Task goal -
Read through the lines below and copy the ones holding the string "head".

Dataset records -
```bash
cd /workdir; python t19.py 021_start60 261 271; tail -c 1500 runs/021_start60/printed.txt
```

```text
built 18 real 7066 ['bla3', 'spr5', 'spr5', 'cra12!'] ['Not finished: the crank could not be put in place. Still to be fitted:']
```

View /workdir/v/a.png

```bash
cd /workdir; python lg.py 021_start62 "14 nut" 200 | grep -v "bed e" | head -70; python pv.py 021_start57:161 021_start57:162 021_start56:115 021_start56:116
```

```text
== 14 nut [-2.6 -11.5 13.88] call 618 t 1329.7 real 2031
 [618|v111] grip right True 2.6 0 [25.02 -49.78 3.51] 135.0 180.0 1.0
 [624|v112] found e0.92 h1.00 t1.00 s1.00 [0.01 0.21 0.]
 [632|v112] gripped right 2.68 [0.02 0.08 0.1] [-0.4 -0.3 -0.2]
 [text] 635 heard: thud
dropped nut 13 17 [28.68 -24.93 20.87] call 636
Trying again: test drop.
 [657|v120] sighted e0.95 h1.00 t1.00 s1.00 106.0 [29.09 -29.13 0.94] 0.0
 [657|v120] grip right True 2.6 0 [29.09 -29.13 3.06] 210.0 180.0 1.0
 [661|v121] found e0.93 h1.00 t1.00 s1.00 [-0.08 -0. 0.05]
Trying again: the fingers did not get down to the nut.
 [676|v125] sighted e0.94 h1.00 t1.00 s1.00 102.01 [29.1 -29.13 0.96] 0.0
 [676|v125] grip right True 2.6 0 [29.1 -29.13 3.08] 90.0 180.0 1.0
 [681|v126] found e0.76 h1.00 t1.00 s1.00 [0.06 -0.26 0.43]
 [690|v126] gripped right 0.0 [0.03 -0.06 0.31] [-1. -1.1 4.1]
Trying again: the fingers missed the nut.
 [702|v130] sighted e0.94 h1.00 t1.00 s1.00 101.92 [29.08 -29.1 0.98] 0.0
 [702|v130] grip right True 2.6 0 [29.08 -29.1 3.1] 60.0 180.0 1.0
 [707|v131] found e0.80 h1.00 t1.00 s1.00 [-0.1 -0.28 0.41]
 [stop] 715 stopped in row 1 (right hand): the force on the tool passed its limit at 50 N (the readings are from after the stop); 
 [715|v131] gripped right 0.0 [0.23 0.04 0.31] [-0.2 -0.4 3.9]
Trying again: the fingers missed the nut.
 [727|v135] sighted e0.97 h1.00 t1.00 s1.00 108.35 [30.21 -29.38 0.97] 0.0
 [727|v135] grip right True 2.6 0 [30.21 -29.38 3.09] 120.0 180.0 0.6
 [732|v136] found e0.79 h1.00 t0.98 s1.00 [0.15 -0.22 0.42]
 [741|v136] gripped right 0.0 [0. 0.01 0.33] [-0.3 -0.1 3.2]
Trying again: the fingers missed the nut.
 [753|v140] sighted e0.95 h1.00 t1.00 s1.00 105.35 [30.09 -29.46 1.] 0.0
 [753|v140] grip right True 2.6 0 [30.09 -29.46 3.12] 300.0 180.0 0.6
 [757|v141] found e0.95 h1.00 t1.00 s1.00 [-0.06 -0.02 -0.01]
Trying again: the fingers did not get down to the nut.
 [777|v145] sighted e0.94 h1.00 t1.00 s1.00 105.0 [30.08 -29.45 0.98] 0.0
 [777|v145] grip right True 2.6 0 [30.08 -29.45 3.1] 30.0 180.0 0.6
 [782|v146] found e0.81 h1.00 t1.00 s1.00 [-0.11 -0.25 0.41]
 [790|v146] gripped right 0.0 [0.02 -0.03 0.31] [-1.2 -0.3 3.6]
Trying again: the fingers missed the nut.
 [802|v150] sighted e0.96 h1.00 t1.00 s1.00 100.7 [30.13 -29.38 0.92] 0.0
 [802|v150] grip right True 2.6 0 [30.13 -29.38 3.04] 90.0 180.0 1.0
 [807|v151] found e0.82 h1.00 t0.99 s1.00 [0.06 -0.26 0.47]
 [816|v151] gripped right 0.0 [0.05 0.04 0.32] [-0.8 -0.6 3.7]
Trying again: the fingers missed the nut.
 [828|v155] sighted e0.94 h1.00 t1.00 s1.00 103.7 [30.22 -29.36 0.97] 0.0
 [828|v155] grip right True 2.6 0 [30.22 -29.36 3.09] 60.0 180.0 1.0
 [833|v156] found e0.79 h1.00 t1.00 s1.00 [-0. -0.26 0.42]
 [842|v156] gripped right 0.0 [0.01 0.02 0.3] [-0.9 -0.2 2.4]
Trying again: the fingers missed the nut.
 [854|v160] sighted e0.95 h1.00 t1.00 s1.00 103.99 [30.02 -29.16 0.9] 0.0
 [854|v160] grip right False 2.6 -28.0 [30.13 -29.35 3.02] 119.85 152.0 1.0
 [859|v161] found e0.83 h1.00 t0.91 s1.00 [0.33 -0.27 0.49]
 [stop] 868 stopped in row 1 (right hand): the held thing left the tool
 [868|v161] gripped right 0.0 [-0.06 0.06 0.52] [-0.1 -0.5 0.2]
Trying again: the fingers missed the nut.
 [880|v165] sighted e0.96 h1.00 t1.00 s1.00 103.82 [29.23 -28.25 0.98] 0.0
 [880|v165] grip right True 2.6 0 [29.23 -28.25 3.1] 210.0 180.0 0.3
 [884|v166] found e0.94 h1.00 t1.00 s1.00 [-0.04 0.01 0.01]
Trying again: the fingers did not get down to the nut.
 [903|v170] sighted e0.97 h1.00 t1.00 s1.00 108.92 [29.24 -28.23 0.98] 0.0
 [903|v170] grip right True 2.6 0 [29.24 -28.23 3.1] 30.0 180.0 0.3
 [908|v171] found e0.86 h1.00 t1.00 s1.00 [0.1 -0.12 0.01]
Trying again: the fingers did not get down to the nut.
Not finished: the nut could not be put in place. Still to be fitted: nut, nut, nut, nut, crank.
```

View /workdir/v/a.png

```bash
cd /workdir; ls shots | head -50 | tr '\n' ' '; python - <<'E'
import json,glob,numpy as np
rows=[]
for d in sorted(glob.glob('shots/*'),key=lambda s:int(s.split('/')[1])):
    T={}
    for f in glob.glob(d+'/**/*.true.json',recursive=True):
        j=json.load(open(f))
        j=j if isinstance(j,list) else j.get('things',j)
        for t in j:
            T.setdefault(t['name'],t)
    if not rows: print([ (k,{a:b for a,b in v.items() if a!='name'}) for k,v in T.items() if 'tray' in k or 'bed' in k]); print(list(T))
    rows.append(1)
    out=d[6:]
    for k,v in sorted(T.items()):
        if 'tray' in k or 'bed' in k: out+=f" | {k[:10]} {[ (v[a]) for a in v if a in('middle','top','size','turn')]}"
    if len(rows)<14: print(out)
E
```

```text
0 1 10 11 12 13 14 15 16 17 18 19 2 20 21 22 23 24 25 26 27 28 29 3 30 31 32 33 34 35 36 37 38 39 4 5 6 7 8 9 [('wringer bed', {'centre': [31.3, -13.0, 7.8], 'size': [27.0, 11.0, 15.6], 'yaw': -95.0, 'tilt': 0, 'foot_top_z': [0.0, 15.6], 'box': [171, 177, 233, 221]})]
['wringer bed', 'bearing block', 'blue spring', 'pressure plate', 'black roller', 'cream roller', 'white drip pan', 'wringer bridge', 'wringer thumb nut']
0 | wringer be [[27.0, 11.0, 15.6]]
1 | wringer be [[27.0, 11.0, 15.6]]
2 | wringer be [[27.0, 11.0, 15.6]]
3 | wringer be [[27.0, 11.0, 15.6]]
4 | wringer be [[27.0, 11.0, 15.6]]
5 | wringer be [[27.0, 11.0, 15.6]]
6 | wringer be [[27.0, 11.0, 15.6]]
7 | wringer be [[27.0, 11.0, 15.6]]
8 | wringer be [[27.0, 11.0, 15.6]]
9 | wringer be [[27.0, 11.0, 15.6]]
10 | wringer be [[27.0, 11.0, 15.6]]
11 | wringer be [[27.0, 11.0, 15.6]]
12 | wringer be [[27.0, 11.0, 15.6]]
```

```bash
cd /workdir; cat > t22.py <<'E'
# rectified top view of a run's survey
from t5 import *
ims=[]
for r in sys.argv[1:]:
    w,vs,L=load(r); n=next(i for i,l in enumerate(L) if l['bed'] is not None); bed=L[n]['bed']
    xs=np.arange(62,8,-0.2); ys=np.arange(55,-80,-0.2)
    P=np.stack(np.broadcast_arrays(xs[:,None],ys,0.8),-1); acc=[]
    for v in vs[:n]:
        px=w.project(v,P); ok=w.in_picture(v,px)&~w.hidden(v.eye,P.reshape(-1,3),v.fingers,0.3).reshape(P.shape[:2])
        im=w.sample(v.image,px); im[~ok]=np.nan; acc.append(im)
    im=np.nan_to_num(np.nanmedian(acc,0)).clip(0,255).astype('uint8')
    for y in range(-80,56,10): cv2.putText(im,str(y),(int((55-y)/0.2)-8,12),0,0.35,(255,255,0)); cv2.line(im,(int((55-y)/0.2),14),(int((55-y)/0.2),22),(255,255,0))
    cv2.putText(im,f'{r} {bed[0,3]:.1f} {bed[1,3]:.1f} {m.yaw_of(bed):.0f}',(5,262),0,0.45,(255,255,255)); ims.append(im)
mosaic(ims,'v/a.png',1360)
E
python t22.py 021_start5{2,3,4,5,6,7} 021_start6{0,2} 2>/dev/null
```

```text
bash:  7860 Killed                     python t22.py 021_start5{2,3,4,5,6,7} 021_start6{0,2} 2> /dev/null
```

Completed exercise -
cd /workdir; python lg.py 021_start62 "14 nut" 200 | grep -v "bed e" | head -70; python pv.py 021_start57:161 021_start57:162 021_start56:115 021_start56:116
cd /workdir; ls shots | head -50 | tr '\n' ' '; python - <<'E'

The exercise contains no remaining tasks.